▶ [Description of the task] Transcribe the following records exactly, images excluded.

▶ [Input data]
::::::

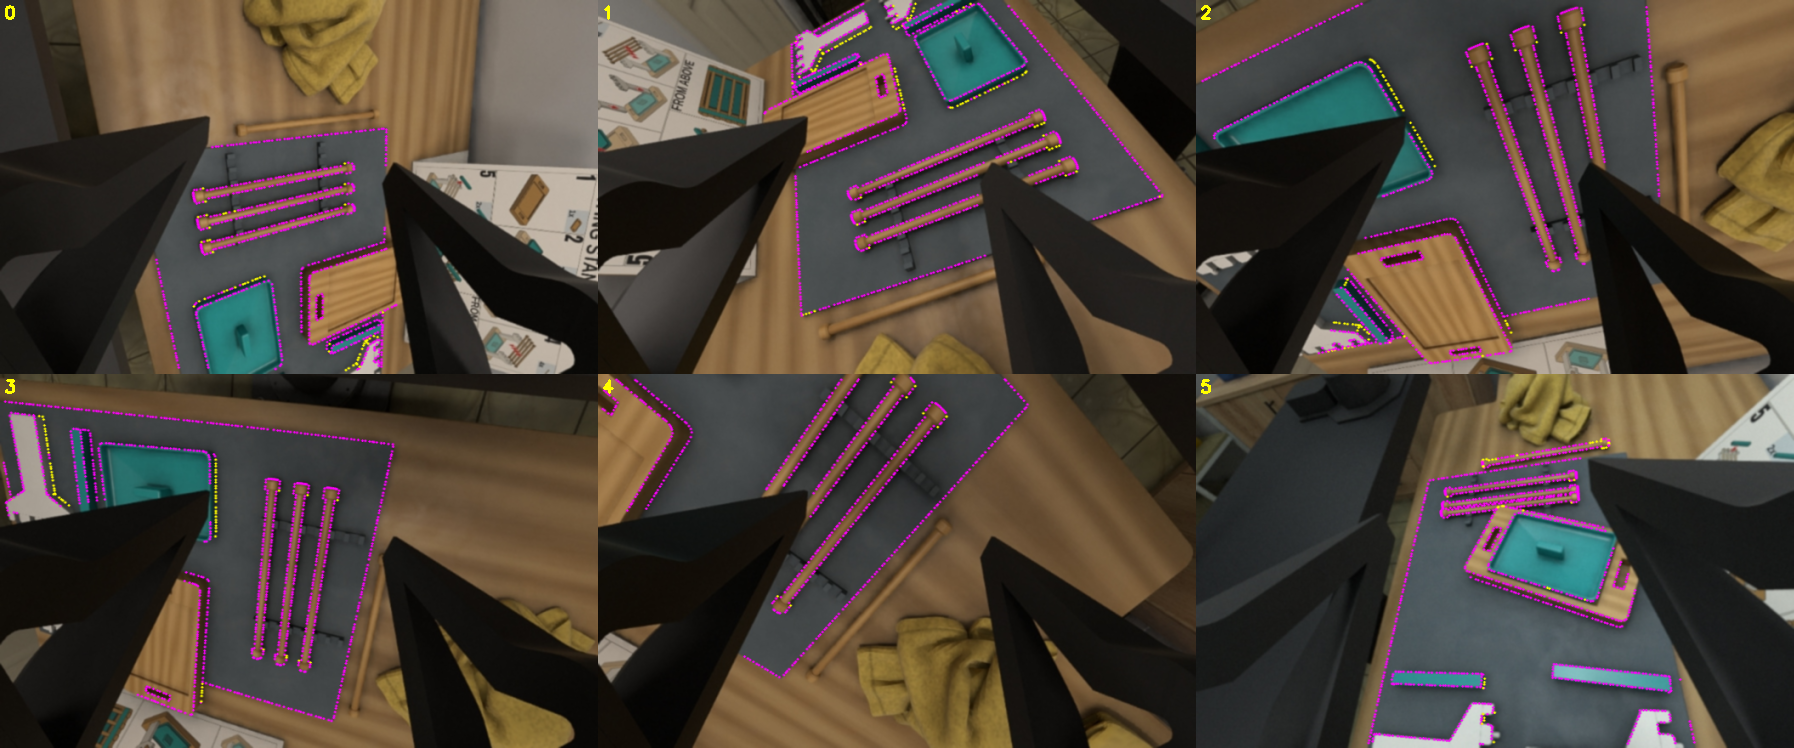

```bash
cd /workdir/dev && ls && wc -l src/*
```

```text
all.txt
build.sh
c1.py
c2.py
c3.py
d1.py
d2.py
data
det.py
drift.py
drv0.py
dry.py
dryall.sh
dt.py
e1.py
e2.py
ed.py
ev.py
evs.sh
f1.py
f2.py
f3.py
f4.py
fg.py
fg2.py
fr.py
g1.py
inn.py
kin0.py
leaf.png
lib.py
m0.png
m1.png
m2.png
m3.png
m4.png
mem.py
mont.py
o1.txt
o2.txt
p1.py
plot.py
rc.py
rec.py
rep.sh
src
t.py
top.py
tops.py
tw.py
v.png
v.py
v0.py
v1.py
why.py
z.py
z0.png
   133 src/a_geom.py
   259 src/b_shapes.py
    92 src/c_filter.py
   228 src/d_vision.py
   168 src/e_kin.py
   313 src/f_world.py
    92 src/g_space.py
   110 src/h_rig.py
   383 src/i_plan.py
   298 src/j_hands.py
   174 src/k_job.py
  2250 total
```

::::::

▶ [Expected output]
```bash
cd /workdir/dev && ls && wc -l src/*
```

```text
all.txt
build.sh
c1.py
c2.py
c3.py
d1.py
d2.py
data
det.py
drift.py
drv0.py
dry.py
dryall.sh
dt.py
e1.py
e2.py
ed.py
ev.py
evs.sh
f1.py
f2.py
f3.py
f4.py
fg.py
fg2.py
fr.py
g1.py
inn.py
kin0.py
leaf.png
lib.py
m0.png
m1.png
m2.png
m3.png
m4.png
mem.py
mont.py
o1.txt
o2.txt
p1.py
plot.py
rc.py
rec.py
rep.sh
src
t.py
top.py
tops.py
tw.py
v.png
v.py
v0.py
v1.py
why.py
z.py
z0.png
   133 src/a_geom.py
   259 src/b_shapes.py
    92 src/c_filter.py
   228 src/d_vision.py
   168 src/e_kin.py
   313 src/f_world.py
    92 src/g_space.py
   110 src/h_rig.py
   383 src/i_plan.py
   298 src/j_hands.py
   174 src/k_job.py
  2250 total
```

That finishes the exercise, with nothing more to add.